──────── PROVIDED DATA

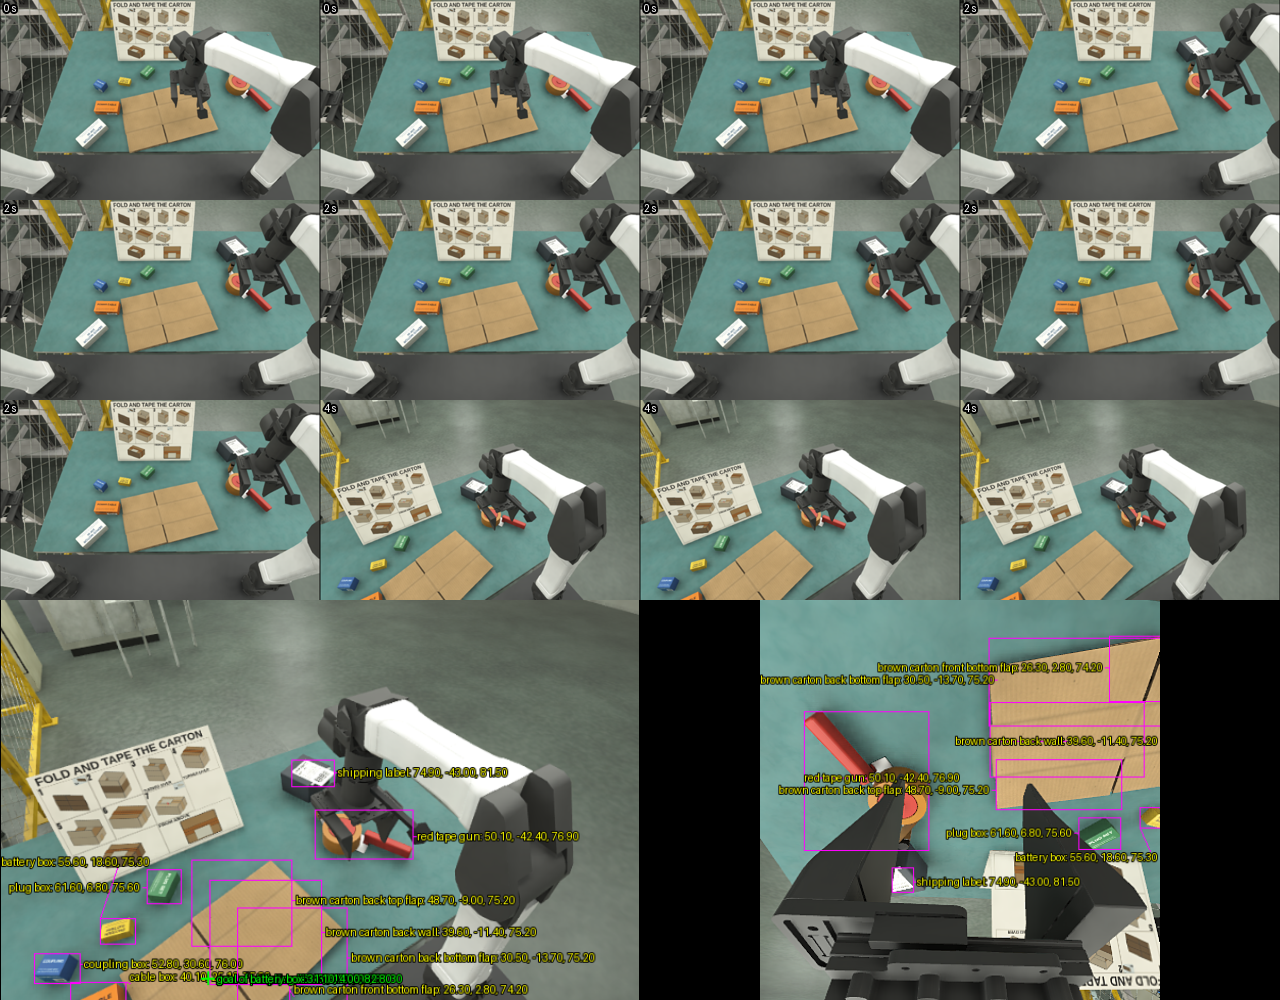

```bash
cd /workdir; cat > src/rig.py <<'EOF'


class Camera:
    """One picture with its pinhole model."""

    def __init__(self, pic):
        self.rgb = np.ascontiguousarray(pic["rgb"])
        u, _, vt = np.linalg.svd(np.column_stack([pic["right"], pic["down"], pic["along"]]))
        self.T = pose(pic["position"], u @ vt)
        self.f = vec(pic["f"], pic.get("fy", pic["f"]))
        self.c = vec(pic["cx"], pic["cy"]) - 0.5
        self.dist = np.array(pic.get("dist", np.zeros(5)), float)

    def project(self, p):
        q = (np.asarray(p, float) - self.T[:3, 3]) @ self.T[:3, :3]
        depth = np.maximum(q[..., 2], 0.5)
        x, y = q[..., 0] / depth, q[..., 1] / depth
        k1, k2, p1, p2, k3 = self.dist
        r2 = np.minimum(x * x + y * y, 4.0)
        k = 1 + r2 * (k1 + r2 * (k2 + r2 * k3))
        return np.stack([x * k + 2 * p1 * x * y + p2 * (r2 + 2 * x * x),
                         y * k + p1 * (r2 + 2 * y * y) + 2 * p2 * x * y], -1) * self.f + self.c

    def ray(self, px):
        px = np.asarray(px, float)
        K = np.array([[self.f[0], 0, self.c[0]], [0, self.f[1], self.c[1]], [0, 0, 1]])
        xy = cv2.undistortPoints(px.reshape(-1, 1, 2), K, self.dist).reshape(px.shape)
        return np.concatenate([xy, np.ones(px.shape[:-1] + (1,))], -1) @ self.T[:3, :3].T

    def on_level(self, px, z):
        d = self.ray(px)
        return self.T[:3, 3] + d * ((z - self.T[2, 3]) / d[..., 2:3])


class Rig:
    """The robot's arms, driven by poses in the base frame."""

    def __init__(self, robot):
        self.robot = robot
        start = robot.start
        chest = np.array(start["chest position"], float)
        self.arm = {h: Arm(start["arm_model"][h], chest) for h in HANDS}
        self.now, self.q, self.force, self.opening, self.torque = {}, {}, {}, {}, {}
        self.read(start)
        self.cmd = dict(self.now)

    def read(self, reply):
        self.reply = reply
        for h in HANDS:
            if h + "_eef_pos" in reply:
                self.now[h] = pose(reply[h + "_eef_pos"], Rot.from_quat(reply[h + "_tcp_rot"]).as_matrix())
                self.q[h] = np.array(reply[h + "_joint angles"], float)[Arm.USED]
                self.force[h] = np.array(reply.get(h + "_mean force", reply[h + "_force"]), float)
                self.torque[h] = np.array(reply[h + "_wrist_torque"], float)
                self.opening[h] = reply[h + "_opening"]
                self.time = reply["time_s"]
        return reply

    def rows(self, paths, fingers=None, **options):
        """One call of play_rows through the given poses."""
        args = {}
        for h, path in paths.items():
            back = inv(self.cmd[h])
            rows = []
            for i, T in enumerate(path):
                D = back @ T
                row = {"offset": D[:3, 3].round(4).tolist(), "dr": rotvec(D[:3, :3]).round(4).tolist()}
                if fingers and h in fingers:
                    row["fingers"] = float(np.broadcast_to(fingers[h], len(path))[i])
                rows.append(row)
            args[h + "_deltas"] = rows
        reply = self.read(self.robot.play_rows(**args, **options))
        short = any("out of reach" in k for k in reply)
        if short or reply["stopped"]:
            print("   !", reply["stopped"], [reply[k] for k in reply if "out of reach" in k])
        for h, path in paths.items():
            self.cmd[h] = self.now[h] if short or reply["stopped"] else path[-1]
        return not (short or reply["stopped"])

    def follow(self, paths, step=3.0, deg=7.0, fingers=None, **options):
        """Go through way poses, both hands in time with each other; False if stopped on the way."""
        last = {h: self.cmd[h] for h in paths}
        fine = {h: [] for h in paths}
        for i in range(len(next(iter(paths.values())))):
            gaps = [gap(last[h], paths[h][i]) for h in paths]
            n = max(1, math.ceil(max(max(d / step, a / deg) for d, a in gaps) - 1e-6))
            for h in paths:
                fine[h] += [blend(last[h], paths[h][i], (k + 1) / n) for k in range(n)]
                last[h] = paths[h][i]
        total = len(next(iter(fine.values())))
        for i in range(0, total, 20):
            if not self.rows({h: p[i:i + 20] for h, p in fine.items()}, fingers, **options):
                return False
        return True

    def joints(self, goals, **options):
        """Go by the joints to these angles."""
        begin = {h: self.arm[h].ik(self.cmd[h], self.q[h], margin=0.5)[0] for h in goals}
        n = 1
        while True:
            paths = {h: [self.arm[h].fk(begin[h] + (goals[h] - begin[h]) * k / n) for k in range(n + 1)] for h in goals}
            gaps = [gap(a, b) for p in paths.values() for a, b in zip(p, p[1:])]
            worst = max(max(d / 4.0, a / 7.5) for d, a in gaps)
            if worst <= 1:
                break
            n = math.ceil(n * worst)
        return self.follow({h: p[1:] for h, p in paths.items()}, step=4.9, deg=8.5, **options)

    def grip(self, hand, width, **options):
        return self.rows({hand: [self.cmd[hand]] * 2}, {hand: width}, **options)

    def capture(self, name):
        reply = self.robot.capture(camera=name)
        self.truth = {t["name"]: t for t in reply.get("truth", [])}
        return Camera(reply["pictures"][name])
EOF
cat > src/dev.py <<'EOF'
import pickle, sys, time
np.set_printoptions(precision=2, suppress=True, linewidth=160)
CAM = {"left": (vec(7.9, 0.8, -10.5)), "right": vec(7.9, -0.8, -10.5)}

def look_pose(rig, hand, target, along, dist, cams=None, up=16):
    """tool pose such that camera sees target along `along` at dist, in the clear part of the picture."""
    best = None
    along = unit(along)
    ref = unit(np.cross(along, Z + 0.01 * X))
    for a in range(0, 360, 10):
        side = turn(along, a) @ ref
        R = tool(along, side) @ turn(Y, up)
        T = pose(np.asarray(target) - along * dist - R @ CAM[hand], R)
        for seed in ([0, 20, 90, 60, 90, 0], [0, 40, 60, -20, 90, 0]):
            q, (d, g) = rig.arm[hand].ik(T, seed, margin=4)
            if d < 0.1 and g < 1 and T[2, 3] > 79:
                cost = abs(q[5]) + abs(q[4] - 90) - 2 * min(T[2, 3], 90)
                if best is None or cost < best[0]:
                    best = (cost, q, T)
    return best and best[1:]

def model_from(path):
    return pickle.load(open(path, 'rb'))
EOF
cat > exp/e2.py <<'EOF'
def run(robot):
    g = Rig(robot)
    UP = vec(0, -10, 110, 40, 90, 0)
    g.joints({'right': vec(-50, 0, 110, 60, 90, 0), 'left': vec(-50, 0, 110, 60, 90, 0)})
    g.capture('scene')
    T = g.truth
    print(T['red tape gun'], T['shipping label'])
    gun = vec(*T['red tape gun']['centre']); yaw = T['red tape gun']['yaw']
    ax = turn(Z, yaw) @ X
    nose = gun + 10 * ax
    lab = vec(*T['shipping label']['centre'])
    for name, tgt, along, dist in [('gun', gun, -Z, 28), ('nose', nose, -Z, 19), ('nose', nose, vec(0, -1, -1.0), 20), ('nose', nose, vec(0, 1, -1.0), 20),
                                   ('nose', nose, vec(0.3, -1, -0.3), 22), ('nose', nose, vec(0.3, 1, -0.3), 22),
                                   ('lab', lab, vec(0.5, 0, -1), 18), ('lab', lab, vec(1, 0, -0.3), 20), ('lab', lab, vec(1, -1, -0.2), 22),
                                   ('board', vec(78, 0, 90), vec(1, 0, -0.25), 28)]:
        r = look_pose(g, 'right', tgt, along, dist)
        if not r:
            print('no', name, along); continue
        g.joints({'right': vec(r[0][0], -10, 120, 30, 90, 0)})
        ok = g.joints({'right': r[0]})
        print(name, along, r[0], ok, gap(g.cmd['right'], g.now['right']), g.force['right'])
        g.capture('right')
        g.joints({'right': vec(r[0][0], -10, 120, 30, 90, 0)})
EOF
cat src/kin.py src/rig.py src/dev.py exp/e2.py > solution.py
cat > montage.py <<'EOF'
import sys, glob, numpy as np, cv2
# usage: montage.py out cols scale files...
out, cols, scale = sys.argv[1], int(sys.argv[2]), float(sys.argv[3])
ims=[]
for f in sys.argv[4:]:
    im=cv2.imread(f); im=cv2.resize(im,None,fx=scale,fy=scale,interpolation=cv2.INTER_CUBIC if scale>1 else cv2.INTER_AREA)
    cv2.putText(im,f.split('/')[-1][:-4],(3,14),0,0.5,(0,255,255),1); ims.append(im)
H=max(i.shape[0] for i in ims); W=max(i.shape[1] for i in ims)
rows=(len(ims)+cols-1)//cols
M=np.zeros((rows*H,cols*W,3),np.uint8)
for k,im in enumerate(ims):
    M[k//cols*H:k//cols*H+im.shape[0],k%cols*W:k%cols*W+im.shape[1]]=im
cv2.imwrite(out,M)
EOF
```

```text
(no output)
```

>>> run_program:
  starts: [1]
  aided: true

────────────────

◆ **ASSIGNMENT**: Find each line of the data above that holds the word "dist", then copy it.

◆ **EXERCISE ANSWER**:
        self.dist = np.array(pic.get("dist", np.zeros(5)), float)
        k1, k2, p1, p2, k3 = self.dist
        xy = cv2.undistortPoints(px.reshape(-1, 1, 2), K, self.dist).reshape(px.shape)
def look_pose(rig, hand, target, along, dist, cams=None, up=16):
    """tool pose such that camera sees target along `along` at dist, in the clear part of the picture."""
        T = pose(np.asarray(target) - along * dist - R @ CAM[hand], R)
    for name, tgt, along, dist in [('gun', gun, -Z, 28), ('nose', nose, -Z, 19), ('nose', nose, vec(0, -1, -1.0), 20), ('nose', nose, vec(0, 1, -1.0), 20),
        r = look_pose(g, 'right', tgt, along, dist)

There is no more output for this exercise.